L’absence de plan de relance audacieux en Afrique
Cependant, c’est l’un des paradoxes de ce « Panorama Economique Mondial » du FMI : malgré la chute des échanges internationaux, les pays africains, pourtant prisonniers des fameuses matières premières, connaîtraient une croissance de 2% en 2009. Faut-il traduire qu’ils sont protégés de la crise financière internationale du fait de leur faible insertion dans l’économie mondiale ? Drôle d’atout économique…
Paradoxe des paradoxes : si les pays africains « résistent » mieux que les nations développés, pourquoi alors les classer parmi « les pays les plus vulnérables » pour reprendre le vocabulaire du G20 de Londres ? Pourquoi le FMI double-t-il les possibilités d’emprunts des cinquante pays les plus pauvres de la planète dont quarante du Continent ? Il s’agit d’une « aide » puisque le FMI prête en dessous des prix des marchés financiers. Il est le prêteur « en dernier ressort ».

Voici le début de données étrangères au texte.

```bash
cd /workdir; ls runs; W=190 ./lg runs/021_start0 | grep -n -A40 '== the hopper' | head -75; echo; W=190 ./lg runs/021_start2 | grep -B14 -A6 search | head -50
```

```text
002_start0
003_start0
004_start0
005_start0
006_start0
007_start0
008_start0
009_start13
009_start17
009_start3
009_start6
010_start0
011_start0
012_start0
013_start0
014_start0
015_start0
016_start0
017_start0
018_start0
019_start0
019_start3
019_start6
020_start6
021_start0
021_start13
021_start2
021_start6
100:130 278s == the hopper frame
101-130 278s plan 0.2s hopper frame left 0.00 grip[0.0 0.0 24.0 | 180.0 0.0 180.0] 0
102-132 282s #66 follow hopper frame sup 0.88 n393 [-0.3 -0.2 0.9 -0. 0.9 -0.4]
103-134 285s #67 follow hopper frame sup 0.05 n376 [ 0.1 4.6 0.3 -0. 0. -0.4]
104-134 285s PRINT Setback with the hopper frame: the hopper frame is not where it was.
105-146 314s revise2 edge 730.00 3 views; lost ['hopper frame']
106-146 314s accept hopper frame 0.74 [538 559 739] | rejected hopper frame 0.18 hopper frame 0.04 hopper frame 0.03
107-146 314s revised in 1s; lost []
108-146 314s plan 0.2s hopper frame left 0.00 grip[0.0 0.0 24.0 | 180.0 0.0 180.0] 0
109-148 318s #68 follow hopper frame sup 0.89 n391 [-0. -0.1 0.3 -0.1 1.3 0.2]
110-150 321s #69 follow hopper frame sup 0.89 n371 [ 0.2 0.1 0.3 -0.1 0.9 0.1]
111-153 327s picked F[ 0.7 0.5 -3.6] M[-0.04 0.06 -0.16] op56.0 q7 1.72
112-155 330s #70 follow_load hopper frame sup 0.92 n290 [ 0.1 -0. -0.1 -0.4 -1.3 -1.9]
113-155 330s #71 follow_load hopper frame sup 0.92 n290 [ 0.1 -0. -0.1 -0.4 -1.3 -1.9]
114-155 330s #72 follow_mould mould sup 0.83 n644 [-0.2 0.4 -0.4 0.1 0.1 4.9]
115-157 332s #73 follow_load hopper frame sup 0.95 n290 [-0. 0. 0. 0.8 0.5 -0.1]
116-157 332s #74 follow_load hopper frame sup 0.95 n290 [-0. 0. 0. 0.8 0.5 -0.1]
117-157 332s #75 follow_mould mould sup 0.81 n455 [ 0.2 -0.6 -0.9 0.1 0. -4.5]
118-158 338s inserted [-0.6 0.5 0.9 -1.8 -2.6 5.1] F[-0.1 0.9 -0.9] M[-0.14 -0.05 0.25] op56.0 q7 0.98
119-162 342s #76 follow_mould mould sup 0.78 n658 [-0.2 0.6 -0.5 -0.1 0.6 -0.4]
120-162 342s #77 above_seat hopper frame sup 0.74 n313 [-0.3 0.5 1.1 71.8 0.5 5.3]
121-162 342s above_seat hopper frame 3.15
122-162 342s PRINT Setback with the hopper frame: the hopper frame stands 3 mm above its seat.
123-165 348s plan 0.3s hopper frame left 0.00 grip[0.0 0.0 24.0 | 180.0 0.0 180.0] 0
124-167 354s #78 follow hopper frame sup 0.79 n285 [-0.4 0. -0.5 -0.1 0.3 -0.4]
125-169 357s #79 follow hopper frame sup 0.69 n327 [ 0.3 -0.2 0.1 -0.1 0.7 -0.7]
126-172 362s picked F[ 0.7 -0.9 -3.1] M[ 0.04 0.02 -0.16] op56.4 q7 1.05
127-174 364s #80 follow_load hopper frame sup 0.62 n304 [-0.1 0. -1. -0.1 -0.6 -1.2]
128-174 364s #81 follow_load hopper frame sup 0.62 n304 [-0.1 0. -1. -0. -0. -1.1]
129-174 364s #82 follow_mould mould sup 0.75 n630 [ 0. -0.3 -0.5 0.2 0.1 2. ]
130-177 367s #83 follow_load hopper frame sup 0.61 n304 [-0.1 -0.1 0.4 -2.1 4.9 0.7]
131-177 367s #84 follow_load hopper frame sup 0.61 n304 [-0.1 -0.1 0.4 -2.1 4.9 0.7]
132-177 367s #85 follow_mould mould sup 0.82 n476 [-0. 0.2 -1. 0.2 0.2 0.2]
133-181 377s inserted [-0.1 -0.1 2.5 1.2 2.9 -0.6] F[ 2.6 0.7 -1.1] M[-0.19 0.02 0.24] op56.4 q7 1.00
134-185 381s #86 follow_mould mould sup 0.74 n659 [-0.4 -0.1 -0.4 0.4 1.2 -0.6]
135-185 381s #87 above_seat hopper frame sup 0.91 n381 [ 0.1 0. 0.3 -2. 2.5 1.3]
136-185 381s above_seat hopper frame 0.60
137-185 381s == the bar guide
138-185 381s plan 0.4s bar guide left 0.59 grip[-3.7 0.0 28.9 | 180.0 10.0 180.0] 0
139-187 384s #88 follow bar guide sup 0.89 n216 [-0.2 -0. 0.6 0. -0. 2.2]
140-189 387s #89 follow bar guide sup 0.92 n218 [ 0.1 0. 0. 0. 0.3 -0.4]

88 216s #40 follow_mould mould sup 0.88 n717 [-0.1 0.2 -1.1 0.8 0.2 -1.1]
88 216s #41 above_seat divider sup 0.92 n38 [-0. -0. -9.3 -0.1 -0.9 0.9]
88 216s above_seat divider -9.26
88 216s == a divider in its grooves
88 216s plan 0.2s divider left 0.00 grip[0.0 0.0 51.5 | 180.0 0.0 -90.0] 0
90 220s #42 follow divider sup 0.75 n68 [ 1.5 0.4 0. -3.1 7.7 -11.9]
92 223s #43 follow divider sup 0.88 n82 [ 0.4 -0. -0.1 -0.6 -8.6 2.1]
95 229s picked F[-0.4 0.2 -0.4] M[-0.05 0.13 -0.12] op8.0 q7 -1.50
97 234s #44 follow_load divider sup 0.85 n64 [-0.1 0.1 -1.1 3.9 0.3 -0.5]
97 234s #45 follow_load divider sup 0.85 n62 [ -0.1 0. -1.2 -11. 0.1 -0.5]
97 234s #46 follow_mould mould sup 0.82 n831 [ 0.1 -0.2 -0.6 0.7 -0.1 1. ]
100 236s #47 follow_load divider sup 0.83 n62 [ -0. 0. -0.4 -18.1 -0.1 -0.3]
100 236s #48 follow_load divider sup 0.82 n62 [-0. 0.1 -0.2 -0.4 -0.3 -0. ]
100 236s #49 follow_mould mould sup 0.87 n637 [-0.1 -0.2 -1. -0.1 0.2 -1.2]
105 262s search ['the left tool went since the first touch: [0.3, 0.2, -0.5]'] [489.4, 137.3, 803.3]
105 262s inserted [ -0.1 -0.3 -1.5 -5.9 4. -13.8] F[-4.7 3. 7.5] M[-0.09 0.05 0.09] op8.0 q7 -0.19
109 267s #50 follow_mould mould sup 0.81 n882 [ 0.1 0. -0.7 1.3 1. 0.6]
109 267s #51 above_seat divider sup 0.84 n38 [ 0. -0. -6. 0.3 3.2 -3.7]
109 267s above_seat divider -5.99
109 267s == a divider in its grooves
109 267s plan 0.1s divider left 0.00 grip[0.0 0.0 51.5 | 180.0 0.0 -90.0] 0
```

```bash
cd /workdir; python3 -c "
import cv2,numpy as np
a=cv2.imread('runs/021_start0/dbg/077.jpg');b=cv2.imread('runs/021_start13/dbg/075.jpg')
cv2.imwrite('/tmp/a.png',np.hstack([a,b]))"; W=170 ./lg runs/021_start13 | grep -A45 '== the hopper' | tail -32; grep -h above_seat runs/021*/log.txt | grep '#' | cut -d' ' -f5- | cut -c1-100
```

Quoi qu’il en soit, l’Afrique n’est pas protégée par on ne sait quel bouclier de la pauvreté et de la misère. En effet, la nation arc en ciel de Mandela, la plus puissante économie du Continent, membre du G20, s’est crue à l’abri de la crise mondiale. Elle n’avait pas connu de récession depuis 17 ans (1992). Elle se croyait immunisée contre la crise grâce à deux armes qu’elle croyait absolues, inventeés par son brillant ministre des finances Manuel Trover, lequel devrait conserver cette fonction dans le prochain gouvernement du nouveau Jacob Zuma. Histoire de rassurer les marchés financiers et les milieux d’affaires… D’une part, sa politique stricte de régulation de change. Et d’autre part, sa prudence face au fameux « subprimes », des « actifs toxiques », qui sont à l’origine de l’effondrement du système financier international. Aucun pays du Continent n’y échappera. En 2009, le FMI annonce un recul de 0,3% du PIB de l’Afrique du Sud. On pronostique la reprise de la croissance économique pour 2010, à l’occasion de cet évènement planétaire qu’est la Coupe du monde de football. Toutefois, Il y a des risques, que « les plus vulnérables » deviennent des vrais PVD : des pays en voie disparition. La Somalie en est la caricature :« le pays, le plus dangereux du monde ». Un trou noir… En effet, on a pas touché le fond… Les crises institutionnelles à répétition bloquent tout. Elles interdisent tout développement. Toute relance économique…
Le pire est devant nous
En effet, la crise mondiale aggrave et approfondit d’autres crises internes préexistantes. Tout d’abord, la crise alimentaire. Ainsi, d’autres émeutes de la faim sont à venir. Du reste, nul hasard si l’agriculture est désormais une nouvelle priorité du G8, les pays les plus industrialises du monde. Michel Barnier, ministre français de l’Agriculture, exprime avec une franchise inhabituelle ce nouvel impératif géopolitique : « on ne peut pas se limiter à parler d’agriculture et d’alimentation seulement à l’Organisation Mondiale du Commerce (OMC). Si le commerce suffisait à supprimer la faim en Afrique, cela se saurait ». Le G8 veut désormais lutter contre les pénuries alimentaires et la volatilité des prix des produits agricoles. Par conséquent, contre la spéculation financière. Voilà qui est nouveau en parole. Entendant les actes… La crise mondiale est passée par là. Un dogme éculé est pulvérisé…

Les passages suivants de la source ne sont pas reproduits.